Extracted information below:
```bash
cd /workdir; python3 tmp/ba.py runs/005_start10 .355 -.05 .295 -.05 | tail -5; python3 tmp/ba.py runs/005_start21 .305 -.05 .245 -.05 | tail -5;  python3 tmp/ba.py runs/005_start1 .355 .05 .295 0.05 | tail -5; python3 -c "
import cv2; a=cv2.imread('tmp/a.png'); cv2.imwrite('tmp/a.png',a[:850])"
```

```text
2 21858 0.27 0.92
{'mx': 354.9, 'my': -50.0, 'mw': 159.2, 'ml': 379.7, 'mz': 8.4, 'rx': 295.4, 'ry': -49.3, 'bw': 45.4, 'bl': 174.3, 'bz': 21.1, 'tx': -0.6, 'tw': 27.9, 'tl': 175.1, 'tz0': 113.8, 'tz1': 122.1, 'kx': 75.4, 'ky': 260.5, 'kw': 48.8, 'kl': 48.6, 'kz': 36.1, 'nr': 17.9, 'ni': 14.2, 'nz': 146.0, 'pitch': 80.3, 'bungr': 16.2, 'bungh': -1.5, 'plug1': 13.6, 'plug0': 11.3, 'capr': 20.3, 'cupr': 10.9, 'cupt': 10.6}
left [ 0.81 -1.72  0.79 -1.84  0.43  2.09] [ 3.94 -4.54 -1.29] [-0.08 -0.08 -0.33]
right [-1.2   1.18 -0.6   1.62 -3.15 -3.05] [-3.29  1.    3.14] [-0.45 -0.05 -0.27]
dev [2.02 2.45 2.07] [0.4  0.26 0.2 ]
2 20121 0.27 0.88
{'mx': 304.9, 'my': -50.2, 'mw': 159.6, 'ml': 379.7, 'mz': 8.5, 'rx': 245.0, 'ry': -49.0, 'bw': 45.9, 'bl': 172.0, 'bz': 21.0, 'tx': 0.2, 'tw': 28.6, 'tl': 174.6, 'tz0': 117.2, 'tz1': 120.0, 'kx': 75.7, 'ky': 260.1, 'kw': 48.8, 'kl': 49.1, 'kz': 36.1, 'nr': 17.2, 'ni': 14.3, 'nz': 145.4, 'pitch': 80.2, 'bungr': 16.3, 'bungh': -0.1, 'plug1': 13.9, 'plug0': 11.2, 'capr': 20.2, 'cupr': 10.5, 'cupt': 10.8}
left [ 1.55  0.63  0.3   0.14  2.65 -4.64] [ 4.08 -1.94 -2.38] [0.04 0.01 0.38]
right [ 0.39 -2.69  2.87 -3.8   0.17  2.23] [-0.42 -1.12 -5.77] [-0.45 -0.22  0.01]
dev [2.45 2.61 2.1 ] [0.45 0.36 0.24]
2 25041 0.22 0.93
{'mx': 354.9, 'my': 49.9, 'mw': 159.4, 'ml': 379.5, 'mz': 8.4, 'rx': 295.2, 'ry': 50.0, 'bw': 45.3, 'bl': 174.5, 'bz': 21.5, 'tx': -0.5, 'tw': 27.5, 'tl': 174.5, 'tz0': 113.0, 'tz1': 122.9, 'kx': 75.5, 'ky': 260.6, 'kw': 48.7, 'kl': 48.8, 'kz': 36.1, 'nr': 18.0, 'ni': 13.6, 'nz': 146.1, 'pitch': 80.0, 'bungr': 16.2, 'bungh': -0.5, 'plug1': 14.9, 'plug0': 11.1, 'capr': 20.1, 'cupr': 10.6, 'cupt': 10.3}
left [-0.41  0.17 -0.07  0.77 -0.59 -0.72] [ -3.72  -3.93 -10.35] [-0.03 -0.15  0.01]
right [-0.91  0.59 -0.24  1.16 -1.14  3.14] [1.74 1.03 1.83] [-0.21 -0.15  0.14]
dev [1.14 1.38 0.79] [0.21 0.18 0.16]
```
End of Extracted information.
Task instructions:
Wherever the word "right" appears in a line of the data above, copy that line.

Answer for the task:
right [-1.2   1.18 -0.6   1.62 -3.15 -3.05] [-3.29  1.    3.14] [-0.45 -0.05 -0.27]
right [ 0.39 -2.69  2.87 -3.8   0.17  2.23] [-0.42 -1.12 -5.77] [-0.45 -0.22  0.01]
right [-0.91  0.59 -0.24  1.16 -1.14  3.14] [1.74 1.03 1.83] [-0.21 -0.15  0.14]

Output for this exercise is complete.